The DUF3577 RNA motif is a conserved RNA structure that was discovered by bioinformatics. DUF3577 motifs are found in the organism Cardiobacterium valvarum and metagenomic sequences from unknown organisms.
The Fibro-purF RNA motif is a conserved RNA structure that was discovered by bioinformatics. Fibro-purF motif RNAs are found in Fibrobacterota, a group of bacteria that are common in cow rumen. Additionally, the RNAs are found in metagenomic sequences of DNA isolated from cow rumen.
The folE RNA motif, now known as the THF-II riboswitch, is a conserved RNA structure that was discovered by bioinformatics. folE motifs are found in Alphaproteobacteria.
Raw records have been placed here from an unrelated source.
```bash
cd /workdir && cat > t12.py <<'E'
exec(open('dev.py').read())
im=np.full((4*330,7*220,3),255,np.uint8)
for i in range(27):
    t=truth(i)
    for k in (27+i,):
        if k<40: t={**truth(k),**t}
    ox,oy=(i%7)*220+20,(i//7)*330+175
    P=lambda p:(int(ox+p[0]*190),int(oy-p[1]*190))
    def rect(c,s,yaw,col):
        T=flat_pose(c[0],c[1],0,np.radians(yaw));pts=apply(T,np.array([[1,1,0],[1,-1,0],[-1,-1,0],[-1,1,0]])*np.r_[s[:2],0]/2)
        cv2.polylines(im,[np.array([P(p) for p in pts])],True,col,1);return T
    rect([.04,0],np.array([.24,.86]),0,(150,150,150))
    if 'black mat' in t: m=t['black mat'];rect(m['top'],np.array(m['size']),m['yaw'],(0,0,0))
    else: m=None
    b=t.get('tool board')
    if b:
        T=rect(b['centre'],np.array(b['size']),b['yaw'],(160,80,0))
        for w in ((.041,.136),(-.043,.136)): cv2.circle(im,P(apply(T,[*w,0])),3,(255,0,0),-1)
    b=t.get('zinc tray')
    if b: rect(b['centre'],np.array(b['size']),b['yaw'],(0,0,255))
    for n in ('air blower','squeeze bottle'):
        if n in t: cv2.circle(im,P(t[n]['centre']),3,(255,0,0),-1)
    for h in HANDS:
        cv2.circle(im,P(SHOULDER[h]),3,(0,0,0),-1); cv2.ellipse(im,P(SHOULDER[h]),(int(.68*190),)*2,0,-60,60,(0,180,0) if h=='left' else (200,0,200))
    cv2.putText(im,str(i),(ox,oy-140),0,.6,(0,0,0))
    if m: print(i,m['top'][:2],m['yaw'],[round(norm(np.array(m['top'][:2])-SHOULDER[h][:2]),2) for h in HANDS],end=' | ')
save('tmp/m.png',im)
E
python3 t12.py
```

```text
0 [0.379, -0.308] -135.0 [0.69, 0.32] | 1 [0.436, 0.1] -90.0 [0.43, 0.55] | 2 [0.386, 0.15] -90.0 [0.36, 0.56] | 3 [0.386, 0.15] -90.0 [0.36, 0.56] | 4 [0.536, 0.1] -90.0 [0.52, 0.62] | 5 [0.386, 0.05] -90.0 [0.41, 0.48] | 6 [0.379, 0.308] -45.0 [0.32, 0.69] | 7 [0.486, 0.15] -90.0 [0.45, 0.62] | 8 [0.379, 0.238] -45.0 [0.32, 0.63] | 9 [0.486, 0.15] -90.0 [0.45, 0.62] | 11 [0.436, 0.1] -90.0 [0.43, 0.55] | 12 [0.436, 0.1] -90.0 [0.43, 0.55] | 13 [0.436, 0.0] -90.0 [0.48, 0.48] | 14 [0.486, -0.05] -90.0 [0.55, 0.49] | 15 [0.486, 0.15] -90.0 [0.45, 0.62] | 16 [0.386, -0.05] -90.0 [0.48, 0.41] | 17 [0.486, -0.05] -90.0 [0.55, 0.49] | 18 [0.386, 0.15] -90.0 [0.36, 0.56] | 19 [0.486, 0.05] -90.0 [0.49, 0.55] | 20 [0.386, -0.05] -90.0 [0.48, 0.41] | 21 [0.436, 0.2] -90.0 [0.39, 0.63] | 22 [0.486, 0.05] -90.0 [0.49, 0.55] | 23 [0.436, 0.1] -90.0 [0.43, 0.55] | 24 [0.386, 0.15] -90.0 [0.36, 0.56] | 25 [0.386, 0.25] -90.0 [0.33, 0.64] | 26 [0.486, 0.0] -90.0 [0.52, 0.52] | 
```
IS605-orfB RNA motifs refer to conserved RNA or DNA structures that were discovered by bioinformatics. Although such motifs were published as a RNA candidates, there is some reason to suspect that they might function as a single-stranded DNA. In terms of secondary structure, RNA and DNA are difficult to distinguish when only sequence information is available. If the motifs function as RNA, they likely are small RNAs, that are independently transcribed.
The Latescibacteria, OD1, OP11, TM7 RNA motif is a conserved RNA structure that was discovered by bioinformatics. LOOT motif RNAs are found in multiple bacterial phyla that have only recently been discovered, and are currently not well understood: Latescibacteria, OD1/Parcubacteria, OP11 AND TM7. In some cases, no specific organism has been isolated in the relevant phylum, but the existence of the bacterial phylum is known only through analysis of metagenomic sequences. Curiously, the LOOT motif is not known in any phylum that has been studied for a long time.
lysM RNA motifs are conserved RNA structures that were discovered by bioinformatics. Such bacterial motifs are defined by consistently being upstream of 'lysM' genes, which encode lysin protein domains, a conserved domain that participates in cell wall degradation. lysM motif RNAs likely function as cis-regulatory elements, in view of their positions upstream of protein-coding genes, although this hypothesis is not certain.
The osmY RNA motif is a conserved RNA structure that was discovered by bioinformatics. osmY motif RNAs are found in Enterobacteriaceae organisms, although it is not predicted to reside in Escherichia coli.
The PGK RNA motif is a conserved RNA structure that was discovered by bioinformatics. PGK motif RNAs are found in metagenomic sequences isolated from the gastrointestinal tract of mammals. PGK RNAs have not yet been detected in a classified organism.
The queA RNA motif is a conserved RNA structure that was discovered by bioinformatics. queA motif RNAs have not yet been found in any classified organism; they are known from metagenomic sequences.
The raiA RNA motif is a conserved RNA structure that was discovered by bioinformatics. raiA motif RNAs are found in Actinomycetota and Bacillota, and have many conserved features—including conserved nucleotide positions, conserved secondary structures and associated protein-coding genes—in both of these phyla. Some conserved features of the raiA RNA motif suggest that they function as cis-regulatory elements, but other aspects of the motif suggest otherwise.